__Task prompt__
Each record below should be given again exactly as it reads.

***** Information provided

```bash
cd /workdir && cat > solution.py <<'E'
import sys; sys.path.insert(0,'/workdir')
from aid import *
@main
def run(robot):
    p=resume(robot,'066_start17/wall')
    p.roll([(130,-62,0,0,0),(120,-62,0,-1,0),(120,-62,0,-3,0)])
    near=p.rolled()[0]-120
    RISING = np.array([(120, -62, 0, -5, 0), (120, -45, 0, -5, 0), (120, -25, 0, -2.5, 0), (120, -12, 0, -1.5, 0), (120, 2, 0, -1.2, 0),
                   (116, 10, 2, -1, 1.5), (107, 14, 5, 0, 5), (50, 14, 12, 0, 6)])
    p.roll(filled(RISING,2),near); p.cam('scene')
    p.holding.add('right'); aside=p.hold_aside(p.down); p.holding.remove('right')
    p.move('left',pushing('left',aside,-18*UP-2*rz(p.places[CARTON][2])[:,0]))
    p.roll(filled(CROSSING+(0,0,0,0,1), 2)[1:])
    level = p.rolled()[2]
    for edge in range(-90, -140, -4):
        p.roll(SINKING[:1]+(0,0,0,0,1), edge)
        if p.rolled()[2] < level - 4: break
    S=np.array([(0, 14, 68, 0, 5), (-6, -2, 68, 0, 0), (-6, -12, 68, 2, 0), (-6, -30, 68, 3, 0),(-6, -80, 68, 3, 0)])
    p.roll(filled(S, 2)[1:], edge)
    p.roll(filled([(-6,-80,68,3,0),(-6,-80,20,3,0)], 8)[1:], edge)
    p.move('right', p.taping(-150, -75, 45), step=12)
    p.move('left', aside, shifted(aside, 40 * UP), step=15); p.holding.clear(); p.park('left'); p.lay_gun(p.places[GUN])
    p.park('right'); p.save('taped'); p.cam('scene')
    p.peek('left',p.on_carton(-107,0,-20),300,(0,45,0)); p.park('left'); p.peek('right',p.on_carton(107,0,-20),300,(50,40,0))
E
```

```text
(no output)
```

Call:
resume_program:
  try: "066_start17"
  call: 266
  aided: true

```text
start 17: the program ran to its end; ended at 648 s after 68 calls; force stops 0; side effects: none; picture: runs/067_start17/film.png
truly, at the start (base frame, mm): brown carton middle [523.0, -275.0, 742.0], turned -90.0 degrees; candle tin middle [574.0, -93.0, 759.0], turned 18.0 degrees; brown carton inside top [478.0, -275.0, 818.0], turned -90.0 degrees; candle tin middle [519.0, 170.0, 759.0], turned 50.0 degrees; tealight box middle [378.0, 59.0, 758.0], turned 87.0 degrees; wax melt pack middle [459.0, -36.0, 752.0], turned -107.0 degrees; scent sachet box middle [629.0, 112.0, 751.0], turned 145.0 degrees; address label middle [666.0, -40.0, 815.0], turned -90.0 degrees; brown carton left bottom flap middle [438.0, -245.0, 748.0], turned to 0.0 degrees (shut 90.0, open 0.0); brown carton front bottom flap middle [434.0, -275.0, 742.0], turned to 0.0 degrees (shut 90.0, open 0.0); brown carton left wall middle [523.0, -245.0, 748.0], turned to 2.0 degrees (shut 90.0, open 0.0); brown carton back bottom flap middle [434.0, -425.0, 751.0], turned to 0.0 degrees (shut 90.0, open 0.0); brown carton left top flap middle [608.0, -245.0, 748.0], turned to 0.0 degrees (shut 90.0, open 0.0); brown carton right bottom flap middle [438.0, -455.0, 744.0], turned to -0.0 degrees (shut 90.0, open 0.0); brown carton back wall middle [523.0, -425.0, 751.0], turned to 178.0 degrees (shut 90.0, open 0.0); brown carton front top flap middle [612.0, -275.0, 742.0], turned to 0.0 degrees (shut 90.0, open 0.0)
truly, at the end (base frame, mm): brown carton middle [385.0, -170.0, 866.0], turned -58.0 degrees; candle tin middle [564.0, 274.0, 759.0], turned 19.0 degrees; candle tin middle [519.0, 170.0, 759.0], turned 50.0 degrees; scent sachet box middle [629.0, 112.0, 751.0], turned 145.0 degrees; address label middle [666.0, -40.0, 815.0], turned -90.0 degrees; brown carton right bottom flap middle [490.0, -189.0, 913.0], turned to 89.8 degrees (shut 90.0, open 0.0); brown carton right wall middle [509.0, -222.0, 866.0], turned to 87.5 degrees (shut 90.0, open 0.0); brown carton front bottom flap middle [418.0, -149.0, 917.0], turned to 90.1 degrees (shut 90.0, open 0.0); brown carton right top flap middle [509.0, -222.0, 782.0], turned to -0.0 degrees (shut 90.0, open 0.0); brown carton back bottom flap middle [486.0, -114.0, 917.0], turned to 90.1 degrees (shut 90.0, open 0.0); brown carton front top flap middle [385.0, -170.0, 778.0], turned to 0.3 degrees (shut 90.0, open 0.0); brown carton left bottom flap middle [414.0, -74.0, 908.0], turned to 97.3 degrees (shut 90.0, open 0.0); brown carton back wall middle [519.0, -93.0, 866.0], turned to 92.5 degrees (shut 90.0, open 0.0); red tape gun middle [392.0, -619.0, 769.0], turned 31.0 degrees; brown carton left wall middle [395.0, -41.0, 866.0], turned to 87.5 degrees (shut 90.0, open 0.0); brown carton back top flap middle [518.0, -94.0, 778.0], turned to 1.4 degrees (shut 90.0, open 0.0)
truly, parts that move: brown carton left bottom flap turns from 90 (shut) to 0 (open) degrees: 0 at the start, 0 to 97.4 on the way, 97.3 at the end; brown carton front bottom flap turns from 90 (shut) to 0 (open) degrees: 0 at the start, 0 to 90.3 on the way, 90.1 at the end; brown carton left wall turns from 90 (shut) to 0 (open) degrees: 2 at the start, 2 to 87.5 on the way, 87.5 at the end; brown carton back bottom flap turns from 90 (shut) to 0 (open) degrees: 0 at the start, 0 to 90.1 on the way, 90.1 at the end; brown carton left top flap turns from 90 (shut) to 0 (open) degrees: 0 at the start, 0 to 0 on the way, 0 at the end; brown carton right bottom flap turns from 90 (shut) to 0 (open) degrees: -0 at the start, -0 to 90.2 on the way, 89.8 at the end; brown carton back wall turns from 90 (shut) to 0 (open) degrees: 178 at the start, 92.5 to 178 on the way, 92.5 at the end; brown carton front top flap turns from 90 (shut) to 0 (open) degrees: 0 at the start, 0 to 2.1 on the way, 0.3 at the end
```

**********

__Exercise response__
```bash
cd /workdir && cat > solution.py <<'E'
import sys; sys.path.insert(0,'/workdir')
from aid import *
@main
def run(robot):
    p=resume(robot,'066_start17/wall')
    p.roll([(130,-62,0,0,0),(120,-62,0,-1,0),(120,-62,0,-3,0)])
    near=p.rolled()[0]-120
    RISING = np.array([(120, -62, 0, -5, 0), (120, -45, 0, -5, 0), (120, -25, 0, -2.5, 0), (120, -12, 0, -1.5, 0), (120, 2, 0, -1.2, 0),
                   (116, 10, 2, -1, 1.5), (107, 14, 5, 0, 5), (50, 14, 12, 0, 6)])
    p.roll(filled(RISING,2),near); p.cam('scene')
    p.holding.add('right'); aside=p.hold_aside(p.down); p.holding.remove('right')
    p.move('left',pushing('left',aside,-18*UP-2*rz(p.places[CARTON][2])[:,0]))
    p.roll(filled(CROSSING+(0,0,0,0,1), 2)[1:])
    level = p.rolled()[2]
    for edge in range(-90, -140, -4):
        p.roll(SINKING[:1]+(0,0,0,0,1), edge)
        if p.rolled()[2] < level - 4: break
    S=np.array([(0, 14, 68, 0, 5), (-6, -2, 68, 0, 0), (-6, -12, 68, 2, 0), (-6, -30, 68, 3, 0),(-6, -80, 68, 3, 0)])
    p.roll(filled(S, 2)[1:], edge)
    p.roll(filled([(-6,-80,68,3,0),(-6,-80,20,3,0)], 8)[1:], edge)
    p.move('right', p.taping(-150, -75, 45), step=12)
    p.move('left', aside, shifted(aside, 40 * UP), step=15); p.holding.clear(); p.park('left'); p.lay_gun(p.places[GUN])
    p.park('right'); p.save('taped'); p.cam('scene')
    p.peek('left',p.on_carton(-107,0,-20),300,(0,45,0)); p.park('left'); p.peek('right',p.on_carton(107,0,-20),300,(50,40,0))
E
```

```text
(no output)
```

Call:
resume_program:
  try: "066_start17"
  call: 266
  aided: true

```text
start 17: the program ran to its end; ended at 648 s after 68 calls; force stops 0; side effects: none; picture: runs/067_start17/film.png
truly, at the start (base frame, mm): brown carton middle [523.0, -275.0, 742.0], turned -90.0 degrees; candle tin middle [574.0, -93.0, 759.0], turned 18.0 degrees; brown carton inside top [478.0, -275.0, 818.0], turned -90.0 degrees; candle tin middle [519.0, 170.0, 759.0], turned 50.0 degrees; tealight box middle [378.0, 59.0, 758.0], turned 87.0 degrees; wax melt pack middle [459.0, -36.0, 752.0], turned -107.0 degrees; scent sachet box middle [629.0, 112.0, 751.0], turned 145.0 degrees; address label middle [666.0, -40.0, 815.0], turned -90.0 degrees; brown carton left bottom flap middle [438.0, -245.0, 748.0], turned to 0.0 degrees (shut 90.0, open 0.0); brown carton front bottom flap middle [434.0, -275.0, 742.0], turned to 0.0 degrees (shut 90.0, open 0.0); brown carton left wall middle [523.0, -245.0, 748.0], turned to 2.0 degrees (shut 90.0, open 0.0); brown carton back bottom flap middle [434.0, -425.0, 751.0], turned to 0.0 degrees (shut 90.0, open 0.0); brown carton left top flap middle [608.0, -245.0, 748.0], turned to 0.0 degrees (shut 90.0, open 0.0); brown carton right bottom flap middle [438.0, -455.0, 744.0], turned to -0.0 degrees (shut 90.0, open 0.0); brown carton back wall middle [523.0, -425.0, 751.0], turned to 178.0 degrees (shut 90.0, open 0.0); brown carton front top flap middle [612.0, -275.0, 742.0], turned to 0.0 degrees (shut 90.0, open 0.0)
truly, at the end (base frame, mm): brown carton middle [385.0, -170.0, 866.0], turned -58.0 degrees; candle tin middle [564.0, 274.0, 759.0], turned 19.0 degrees; candle tin middle [519.0, 170.0, 759.0], turned 50.0 degrees; scent sachet box middle [629.0, 112.0, 751.0], turned 145.0 degrees; address label middle [666.0, -40.0, 815.0], turned -90.0 degrees; brown carton right bottom flap middle [490.0, -189.0, 913.0], turned to 89.8 degrees (shut 90.0, open 0.0); brown carton right wall middle [509.0, -222.0, 866.0], turned to 87.5 degrees (shut 90.0, open 0.0); brown carton front bottom flap middle [418.0, -149.0, 917.0], turned to 90.1 degrees (shut 90.0, open 0.0); brown carton right top flap middle [509.0, -222.0, 782.0], turned to -0.0 degrees (shut 90.0, open 0.0); brown carton back bottom flap middle [486.0, -114.0, 917.0], turned to 90.1 degrees (shut 90.0, open 0.0); brown carton front top flap middle [385.0, -170.0, 778.0], turned to 0.3 degrees (shut 90.0, open 0.0); brown carton left bottom flap middle [414.0, -74.0, 908.0], turned to 97.3 degrees (shut 90.0, open 0.0); brown carton back wall middle [519.0, -93.0, 866.0], turned to 92.5 degrees (shut 90.0, open 0.0); red tape gun middle [392.0, -619.0, 769.0], turned 31.0 degrees; brown carton left wall middle [395.0, -41.0, 866.0], turned to 87.5 degrees (shut 90.0, open 0.0); brown carton back top flap middle [518.0, -94.0, 778.0], turned to 1.4 degrees (shut 90.0, open 0.0)
truly, parts that move: brown carton left bottom flap turns from 90 (shut) to 0 (open) degrees: 0 at the start, 0 to 97.4 on the way, 97.3 at the end; brown carton front bottom flap turns from 90 (shut) to 0 (open) degrees: 0 at the start, 0 to 90.3 on the way, 90.1 at the end; brown carton left wall turns from 90 (shut) to 0 (open) degrees: 2 at the start, 2 to 87.5 on the way, 87.5 at the end; brown carton back bottom flap turns from 90 (shut) to 0 (open) degrees: 0 at the start, 0 to 90.1 on the way, 90.1 at the end; brown carton left top flap turns from 90 (shut) to 0 (open) degrees: 0 at the start, 0 to 0 on the way, 0 at the end; brown carton right bottom flap turns from 90 (shut) to 0 (open) degrees: -0 at the start, -0 to 90.2 on the way, 89.8 at the end; brown carton back wall turns from 90 (shut) to 0 (open) degrees: 178 at the start, 92.5 to 178 on the way, 92.5 at the end; brown carton front top flap turns from 90 (shut) to 0 (open) degrees: 0 at the start, 0 to 2.1 on the way, 0.3 at the end
```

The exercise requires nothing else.